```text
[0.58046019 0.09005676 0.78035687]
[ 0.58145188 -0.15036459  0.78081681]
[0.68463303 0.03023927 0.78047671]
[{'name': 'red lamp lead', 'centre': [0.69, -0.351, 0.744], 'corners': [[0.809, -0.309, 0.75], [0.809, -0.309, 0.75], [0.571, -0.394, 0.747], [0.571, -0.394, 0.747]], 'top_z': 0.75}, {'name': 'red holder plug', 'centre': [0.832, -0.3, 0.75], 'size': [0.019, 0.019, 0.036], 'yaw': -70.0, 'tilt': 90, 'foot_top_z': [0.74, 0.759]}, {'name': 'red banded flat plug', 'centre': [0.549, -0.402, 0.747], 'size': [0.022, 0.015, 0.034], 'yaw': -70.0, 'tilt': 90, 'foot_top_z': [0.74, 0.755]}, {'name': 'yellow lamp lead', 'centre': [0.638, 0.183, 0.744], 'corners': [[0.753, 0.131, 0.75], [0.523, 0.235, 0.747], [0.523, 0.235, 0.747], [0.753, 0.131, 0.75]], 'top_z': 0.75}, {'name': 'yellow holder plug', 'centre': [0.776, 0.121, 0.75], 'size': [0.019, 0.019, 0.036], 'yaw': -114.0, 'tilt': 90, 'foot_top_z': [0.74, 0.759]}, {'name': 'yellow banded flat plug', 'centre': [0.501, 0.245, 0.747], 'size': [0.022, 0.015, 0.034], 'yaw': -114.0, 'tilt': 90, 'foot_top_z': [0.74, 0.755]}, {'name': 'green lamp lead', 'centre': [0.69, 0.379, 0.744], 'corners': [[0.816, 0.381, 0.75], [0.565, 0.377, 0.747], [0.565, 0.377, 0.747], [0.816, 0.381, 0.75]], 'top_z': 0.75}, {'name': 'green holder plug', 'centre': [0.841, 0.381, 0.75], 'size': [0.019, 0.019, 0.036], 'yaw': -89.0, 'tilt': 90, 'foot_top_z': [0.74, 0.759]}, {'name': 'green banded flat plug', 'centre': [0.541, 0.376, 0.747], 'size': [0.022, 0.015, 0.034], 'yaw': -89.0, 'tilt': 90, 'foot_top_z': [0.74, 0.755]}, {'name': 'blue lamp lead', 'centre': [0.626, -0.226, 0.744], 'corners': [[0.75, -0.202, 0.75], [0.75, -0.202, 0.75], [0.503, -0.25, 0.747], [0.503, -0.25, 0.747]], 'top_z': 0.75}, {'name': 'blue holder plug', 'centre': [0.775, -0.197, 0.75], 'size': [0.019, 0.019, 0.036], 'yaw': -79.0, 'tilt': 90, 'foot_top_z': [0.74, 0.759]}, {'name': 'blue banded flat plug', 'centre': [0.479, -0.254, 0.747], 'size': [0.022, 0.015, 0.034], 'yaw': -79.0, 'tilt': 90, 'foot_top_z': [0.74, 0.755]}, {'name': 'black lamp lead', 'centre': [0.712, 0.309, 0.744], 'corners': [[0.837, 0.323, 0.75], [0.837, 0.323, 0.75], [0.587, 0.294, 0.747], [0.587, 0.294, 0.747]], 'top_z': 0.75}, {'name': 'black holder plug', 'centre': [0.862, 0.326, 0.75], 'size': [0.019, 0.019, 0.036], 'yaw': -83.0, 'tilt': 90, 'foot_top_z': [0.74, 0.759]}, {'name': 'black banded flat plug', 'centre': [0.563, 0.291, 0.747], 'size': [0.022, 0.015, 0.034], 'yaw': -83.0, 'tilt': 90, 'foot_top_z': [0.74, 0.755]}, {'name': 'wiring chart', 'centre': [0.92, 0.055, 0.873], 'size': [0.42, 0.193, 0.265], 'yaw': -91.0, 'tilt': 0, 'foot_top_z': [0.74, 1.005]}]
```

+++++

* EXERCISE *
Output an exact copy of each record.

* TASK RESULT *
```text
[0.58046019 0.09005676 0.78035687]
[ 0.58145188 -0.15036459  0.78081681]
[0.68463303 0.03023927 0.78047671]
[{'name': 'red lamp lead', 'centre': [0.69, -0.351, 0.744], 'corners': [[0.809, -0.309, 0.75], [0.809, -0.309, 0.75], [0.571, -0.394, 0.747], [0.571, -0.394, 0.747]], 'top_z': 0.75}, {'name': 'red holder plug', 'centre': [0.832, -0.3, 0.75], 'size': [0.019, 0.019, 0.036], 'yaw': -70.0, 'tilt': 90, 'foot_top_z': [0.74, 0.759]}, {'name': 'red banded flat plug', 'centre': [0.549, -0.402, 0.747], 'size': [0.022, 0.015, 0.034], 'yaw': -70.0, 'tilt': 90, 'foot_top_z': [0.74, 0.755]}, {'name': 'yellow lamp lead', 'centre': [0.638, 0.183, 0.744], 'corners': [[0.753, 0.131, 0.75], [0.523, 0.235, 0.747], [0.523, 0.235, 0.747], [0.753, 0.131, 0.75]], 'top_z': 0.75}, {'name': 'yellow holder plug', 'centre': [0.776, 0.121, 0.75], 'size': [0.019, 0.019, 0.036], 'yaw': -114.0, 'tilt': 90, 'foot_top_z': [0.74, 0.759]}, {'name': 'yellow banded flat plug', 'centre': [0.501, 0.245, 0.747], 'size': [0.022, 0.015, 0.034], 'yaw': -114.0, 'tilt': 90, 'foot_top_z': [0.74, 0.755]}, {'name': 'green lamp lead', 'centre': [0.69, 0.379, 0.744], 'corners': [[0.816, 0.381, 0.75], [0.565, 0.377, 0.747], [0.565, 0.377, 0.747], [0.816, 0.381, 0.75]], 'top_z': 0.75}, {'name': 'green holder plug', 'centre': [0.841, 0.381, 0.75], 'size': [0.019, 0.019, 0.036], 'yaw': -89.0, 'tilt': 90, 'foot_top_z': [0.74, 0.759]}, {'name': 'green banded flat plug', 'centre': [0.541, 0.376, 0.747], 'size': [0.022, 0.015, 0.034], 'yaw': -89.0, 'tilt': 90, 'foot_top_z': [0.74, 0.755]}, {'name': 'blue lamp lead', 'centre': [0.626, -0.226, 0.744], 'corners': [[0.75, -0.202, 0.75], [0.75, -0.202, 0.75], [0.503, -0.25, 0.747], [0.503, -0.25, 0.747]], 'top_z': 0.75}, {'name': 'blue holder plug', 'centre': [0.775, -0.197, 0.75], 'size': [0.019, 0.019, 0.036], 'yaw': -79.0, 'tilt': 90, 'foot_top_z': [0.74, 0.759]}, {'name': 'blue banded flat plug', 'centre': [0.479, -0.254, 0.747], 'size': [0.022, 0.015, 0.034], 'yaw': -79.0, 'tilt': 90, 'foot_top_z': [0.74, 0.755]}, {'name': 'black lamp lead', 'centre': [0.712, 0.309, 0.744], 'corners': [[0.837, 0.323, 0.75], [0.837, 0.323, 0.75], [0.587, 0.294, 0.747], [0.587, 0.294, 0.747]], 'top_z': 0.75}, {'name': 'black holder plug', 'centre': [0.862, 0.326, 0.75], 'size': [0.019, 0.019, 0.036], 'yaw': -83.0, 'tilt': 90, 'foot_top_z': [0.74, 0.759]}, {'name': 'black banded flat plug', 'centre': [0.563, 0.291, 0.747], 'size': [0.022, 0.015, 0.034], 'yaw': -83.0, 'tilt': 90, 'foot_top_z': [0.74, 0.755]}, {'name': 'wiring chart', 'centre': [0.92, 0.055, 0.873], 'size': [0.42, 0.193, 0.265], 'yaw': -91.0, 'tilt': 0, 'foot_top_z': [0.74, 1.005]}]
```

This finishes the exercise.